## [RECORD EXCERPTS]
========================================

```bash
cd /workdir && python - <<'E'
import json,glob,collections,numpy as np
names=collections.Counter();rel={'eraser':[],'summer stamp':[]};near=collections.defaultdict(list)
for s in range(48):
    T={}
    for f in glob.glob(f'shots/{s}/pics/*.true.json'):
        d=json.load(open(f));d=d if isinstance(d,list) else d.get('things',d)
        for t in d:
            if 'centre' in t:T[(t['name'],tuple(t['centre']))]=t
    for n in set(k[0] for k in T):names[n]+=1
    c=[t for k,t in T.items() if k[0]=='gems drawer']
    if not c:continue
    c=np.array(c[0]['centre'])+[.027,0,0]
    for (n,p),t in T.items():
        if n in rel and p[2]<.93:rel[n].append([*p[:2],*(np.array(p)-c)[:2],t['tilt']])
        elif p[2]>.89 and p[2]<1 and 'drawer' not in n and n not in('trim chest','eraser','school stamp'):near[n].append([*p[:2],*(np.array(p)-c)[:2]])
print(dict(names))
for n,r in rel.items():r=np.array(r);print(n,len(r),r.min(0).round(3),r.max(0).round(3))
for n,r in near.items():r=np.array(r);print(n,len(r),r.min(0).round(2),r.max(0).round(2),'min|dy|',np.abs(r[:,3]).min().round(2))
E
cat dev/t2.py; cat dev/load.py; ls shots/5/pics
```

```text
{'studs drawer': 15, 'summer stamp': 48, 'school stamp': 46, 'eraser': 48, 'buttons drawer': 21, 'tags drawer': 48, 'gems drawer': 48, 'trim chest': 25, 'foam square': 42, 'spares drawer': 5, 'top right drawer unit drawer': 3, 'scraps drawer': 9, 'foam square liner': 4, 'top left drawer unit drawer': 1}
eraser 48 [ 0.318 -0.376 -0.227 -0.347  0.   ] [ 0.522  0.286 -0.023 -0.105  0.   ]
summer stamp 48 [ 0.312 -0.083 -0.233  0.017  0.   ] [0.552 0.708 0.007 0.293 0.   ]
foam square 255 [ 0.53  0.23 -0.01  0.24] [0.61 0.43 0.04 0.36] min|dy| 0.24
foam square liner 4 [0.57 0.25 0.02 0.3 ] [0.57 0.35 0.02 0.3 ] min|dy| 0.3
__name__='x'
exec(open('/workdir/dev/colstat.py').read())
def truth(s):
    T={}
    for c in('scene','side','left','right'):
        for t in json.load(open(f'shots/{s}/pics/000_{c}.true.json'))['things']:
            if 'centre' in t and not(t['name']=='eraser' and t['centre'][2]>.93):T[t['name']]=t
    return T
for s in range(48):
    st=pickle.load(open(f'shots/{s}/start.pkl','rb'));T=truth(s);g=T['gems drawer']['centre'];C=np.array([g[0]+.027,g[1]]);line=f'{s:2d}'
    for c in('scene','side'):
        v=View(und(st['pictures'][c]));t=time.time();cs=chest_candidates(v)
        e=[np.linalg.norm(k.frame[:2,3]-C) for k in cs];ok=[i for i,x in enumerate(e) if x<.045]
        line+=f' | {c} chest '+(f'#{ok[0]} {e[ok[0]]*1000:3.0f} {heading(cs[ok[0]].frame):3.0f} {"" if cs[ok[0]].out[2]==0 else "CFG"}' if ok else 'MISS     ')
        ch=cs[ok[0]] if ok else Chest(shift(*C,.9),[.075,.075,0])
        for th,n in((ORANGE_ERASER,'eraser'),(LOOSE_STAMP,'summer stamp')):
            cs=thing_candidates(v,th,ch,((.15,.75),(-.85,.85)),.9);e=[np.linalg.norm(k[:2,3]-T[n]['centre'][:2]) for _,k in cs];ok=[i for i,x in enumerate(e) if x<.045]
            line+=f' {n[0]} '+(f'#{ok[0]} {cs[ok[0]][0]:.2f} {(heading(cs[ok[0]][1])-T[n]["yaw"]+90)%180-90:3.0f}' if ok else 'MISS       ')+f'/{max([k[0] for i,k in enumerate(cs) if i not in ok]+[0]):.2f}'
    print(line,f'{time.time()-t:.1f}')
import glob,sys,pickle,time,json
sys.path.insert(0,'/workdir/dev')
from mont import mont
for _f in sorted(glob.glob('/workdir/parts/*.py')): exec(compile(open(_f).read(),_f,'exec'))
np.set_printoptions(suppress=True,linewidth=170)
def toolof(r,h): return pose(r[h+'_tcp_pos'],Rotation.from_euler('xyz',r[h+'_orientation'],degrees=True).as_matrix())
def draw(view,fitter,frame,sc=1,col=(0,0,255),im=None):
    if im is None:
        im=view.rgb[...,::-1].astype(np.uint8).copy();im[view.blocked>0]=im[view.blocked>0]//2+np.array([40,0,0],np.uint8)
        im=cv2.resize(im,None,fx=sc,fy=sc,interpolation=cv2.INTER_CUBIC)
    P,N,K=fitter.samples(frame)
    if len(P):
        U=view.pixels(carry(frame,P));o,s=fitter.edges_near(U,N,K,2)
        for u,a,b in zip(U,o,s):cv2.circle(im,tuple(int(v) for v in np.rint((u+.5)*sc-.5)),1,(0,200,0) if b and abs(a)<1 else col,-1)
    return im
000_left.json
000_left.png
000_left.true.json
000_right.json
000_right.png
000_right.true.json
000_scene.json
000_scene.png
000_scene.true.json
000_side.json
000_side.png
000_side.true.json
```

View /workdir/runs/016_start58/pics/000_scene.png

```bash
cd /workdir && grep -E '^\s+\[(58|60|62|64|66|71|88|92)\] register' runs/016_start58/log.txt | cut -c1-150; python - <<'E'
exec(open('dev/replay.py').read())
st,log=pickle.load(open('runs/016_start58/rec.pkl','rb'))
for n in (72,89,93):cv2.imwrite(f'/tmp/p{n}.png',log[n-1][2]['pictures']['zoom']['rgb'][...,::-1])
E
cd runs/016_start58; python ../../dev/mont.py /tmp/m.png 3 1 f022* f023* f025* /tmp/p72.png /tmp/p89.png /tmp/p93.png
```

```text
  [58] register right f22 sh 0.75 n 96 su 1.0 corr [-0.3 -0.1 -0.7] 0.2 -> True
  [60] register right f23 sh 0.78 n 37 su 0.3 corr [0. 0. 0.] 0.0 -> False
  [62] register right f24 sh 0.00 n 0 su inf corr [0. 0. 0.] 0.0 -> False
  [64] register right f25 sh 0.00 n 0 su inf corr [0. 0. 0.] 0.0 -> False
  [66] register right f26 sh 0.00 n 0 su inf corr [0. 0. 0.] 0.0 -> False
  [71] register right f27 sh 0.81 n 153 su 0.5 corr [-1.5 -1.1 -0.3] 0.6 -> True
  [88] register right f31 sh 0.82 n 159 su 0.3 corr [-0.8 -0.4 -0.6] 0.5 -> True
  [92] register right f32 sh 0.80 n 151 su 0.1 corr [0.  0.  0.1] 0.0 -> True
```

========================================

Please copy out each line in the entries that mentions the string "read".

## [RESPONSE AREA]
exec(open('/workdir/dev/colstat.py').read())
for _f in sorted(glob.glob('/workdir/parts/*.py')): exec(compile(open(_f).read(),_f,'exec'))
exec(open('dev/replay.py').read())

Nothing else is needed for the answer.